Над трупом, прикованным к скале цепями, по площадке бегал человек с длинным шестом. Он усердно размахивал им, и Бессаз долго не мог понять, кого он отгоняет, пока с верхушки холма вдруг не ринулся вниз орел и, нацелившись на труп, не вырвал на лету у несчастного кусок печени и полетел дальше, унося добычу.
Человек замахнулся было палкой, но орел ловко вывернулся, словно заранее изучил каждое движение сторожа.
— Проклятая воровка! — закричал человек, но, увидев Бессаза, принял важный вид, как человек, находящийся при исполнении служебных обязанностей.
— Вы чем это заняты, любезный? — строго спросил Бессаз и добавил: — Я судья и прошу объяснений!
— Знаю, что вы судья, — нисколько не смутившись, ответил человек.
Я же, как видите, приставлен старостой отгонять назойливого орла, дабы он полностью не унес по кускам всю печень до окончания расследования. Хотя, — философски заключил он, — несчастному все равно — с печенью он или без оной…
— Как мне к вам подняться? — спросил Бессаз, не желая звать его к себе вниз, чтобы не отрывать от такого важного дела.
— Отодвиньте чуть вправо глыбу, что стоит позади вас, и откроется тропинка ко мне…
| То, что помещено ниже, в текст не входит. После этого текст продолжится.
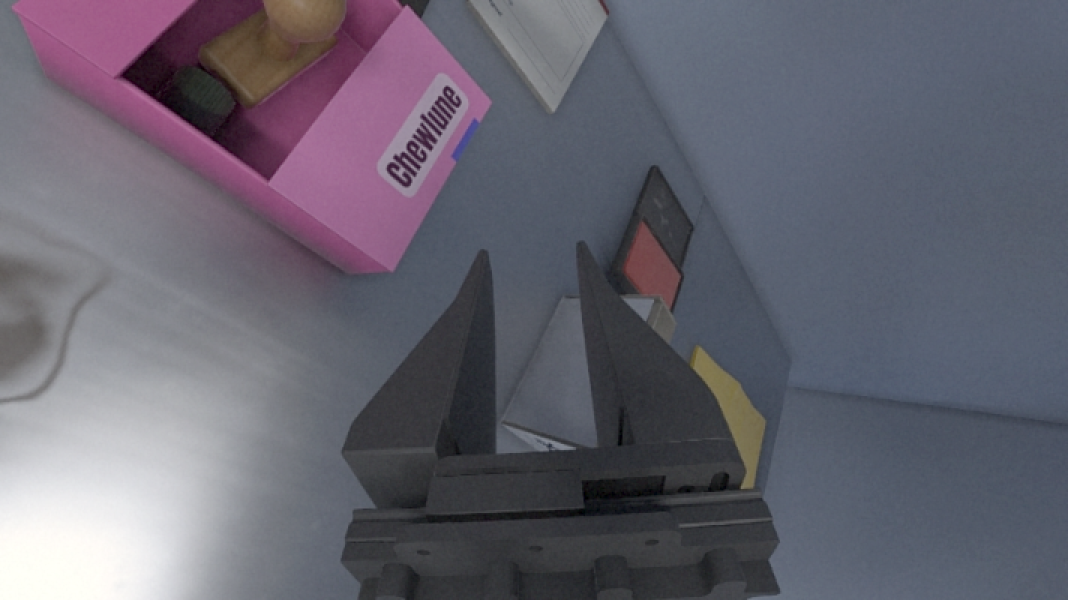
Бессаз толкнул в сторону соляную глыбу и, пройдя через узкий проход, который открылся перед ним, оказался рядом со сторожем.
— Кроме вас и старосты, никто не знает, как ко мне подняться, первое, что сказал ему наверху сторож — человек лет тридцати, с хитроватым лицом, припудренным соляной мукой. — Эти мушрики [21] из деревни (выражение «мушрики» он произнес с удивительно знакомой интонацией старосты) давно поднялись бы ко мне, если бы знали тропинку. И унесли бы мертвеца, опустив веревки. Только отсюда и можно зацепить его.
— Зачем он им? — подозрительно глянул на него Бессаз.
— Как зачем? — воскликнул сторож, словно уличил Бессаза в наивности, что, естественно, не делало чести судье. — Видите, какими он цепями прикован к скале? Было уже несколько нападений на меня… Наш староста взывал к их совести, напоминая о каре божьей, но все тщетно! И только когда плуты почувствовали силу моей палки у себя на спине — отстали… А цепи им нужны, чтобы привязывать псов в хлевах, — пояснил сторож, все еще видя на лице Бессаза недоумение.
— Нет, наверное, есть другая причина, — сказал Бессаз, подходя к краю стены, чтобы лучше видеть прикованного. — Не хочет ли кто-нибудь из этих мушриков скрыть следы своего преступления? — предположил Бессаз, но сразу умолк, не желая делиться со сторожем своими предположениями, тем более что человек этот может быть заодно со злоумышленниками и, помогая ему для видимости, постарается все запутать.